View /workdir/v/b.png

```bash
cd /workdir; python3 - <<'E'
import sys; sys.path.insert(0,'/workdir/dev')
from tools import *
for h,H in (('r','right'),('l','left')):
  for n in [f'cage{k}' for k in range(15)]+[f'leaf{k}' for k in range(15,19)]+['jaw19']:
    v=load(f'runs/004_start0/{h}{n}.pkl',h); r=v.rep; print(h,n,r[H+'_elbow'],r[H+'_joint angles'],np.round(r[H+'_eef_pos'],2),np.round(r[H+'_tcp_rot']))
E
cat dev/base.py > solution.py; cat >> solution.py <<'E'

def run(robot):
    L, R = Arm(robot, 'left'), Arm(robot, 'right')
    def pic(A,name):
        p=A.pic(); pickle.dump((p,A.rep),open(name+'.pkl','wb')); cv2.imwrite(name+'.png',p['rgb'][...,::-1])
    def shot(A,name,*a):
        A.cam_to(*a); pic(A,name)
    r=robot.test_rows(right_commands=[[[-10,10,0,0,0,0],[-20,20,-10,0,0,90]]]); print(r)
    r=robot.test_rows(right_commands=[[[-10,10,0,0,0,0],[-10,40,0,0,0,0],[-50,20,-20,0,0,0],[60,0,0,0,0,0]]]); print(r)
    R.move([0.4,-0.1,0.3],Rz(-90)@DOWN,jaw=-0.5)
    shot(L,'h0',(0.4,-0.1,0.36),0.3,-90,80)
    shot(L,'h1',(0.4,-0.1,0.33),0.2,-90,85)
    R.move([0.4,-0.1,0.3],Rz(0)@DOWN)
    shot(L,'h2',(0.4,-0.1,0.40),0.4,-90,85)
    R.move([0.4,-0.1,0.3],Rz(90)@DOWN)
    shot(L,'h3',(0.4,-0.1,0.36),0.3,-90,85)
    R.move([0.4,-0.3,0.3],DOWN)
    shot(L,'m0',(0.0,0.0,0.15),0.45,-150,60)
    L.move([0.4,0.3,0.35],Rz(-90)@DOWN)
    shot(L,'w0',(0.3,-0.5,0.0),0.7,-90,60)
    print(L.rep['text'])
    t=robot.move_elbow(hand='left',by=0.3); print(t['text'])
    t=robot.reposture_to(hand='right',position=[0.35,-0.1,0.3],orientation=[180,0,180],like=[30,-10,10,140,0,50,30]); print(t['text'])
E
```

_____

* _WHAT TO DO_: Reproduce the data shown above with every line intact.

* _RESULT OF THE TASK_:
View /workdir/v/b.png

```bash
cd /workdir; python3 - <<'E'
import sys; sys.path.insert(0,'/workdir/dev')
from tools import *
for h,H in (('r','right'),('l','left')):
  for n in [f'cage{k}' for k in range(15)]+[f'leaf{k}' for k in range(15,19)]+['jaw19']:
    v=load(f'runs/004_start0/{h}{n}.pkl',h); r=v.rep; print(h,n,r[H+'_elbow'],r[H+'_joint angles'],np.round(r[H+'_eef_pos'],2),np.round(r[H+'_tcp_rot']))
E
cat dev/base.py > solution.py; cat >> solution.py <<'E'

def run(robot):
    L, R = Arm(robot, 'left'), Arm(robot, 'right')
    def pic(A,name):
        p=A.pic(); pickle.dump((p,A.rep),open(name+'.pkl','wb')); cv2.imwrite(name+'.png',p['rgb'][...,::-1])
    def shot(A,name,*a):
        A.cam_to(*a); pic(A,name)
    r=robot.test_rows(right_commands=[[[-10,10,0,0,0,0],[-20,20,-10,0,0,90]]]); print(r)
    r=robot.test_rows(right_commands=[[[-10,10,0,0,0,0],[-10,40,0,0,0,0],[-50,20,-20,0,0,0],[60,0,0,0,0,0]]]); print(r)
    R.move([0.4,-0.1,0.3],Rz(-90)@DOWN,jaw=-0.5)
    shot(L,'h0',(0.4,-0.1,0.36),0.3,-90,80)
    shot(L,'h1',(0.4,-0.1,0.33),0.2,-90,85)
    R.move([0.4,-0.1,0.3],Rz(0)@DOWN)
    shot(L,'h2',(0.4,-0.1,0.40),0.4,-90,85)
    R.move([0.4,-0.1,0.3],Rz(90)@DOWN)
    shot(L,'h3',(0.4,-0.1,0.36),0.3,-90,85)
    R.move([0.4,-0.3,0.3],DOWN)
    shot(L,'m0',(0.0,0.0,0.15),0.45,-150,60)
    L.move([0.4,0.3,0.35],Rz(-90)@DOWN)
    shot(L,'w0',(0.3,-0.5,0.0),0.7,-90,60)
    print(L.rep['text'])
    t=robot.move_elbow(hand='left',by=0.3); print(t['text'])
    t=robot.reposture_to(hand='right',position=[0.35,-0.1,0.3],orientation=[180,0,180],like=[30,-10,10,140,0,50,30]); print(t['text'])
E
```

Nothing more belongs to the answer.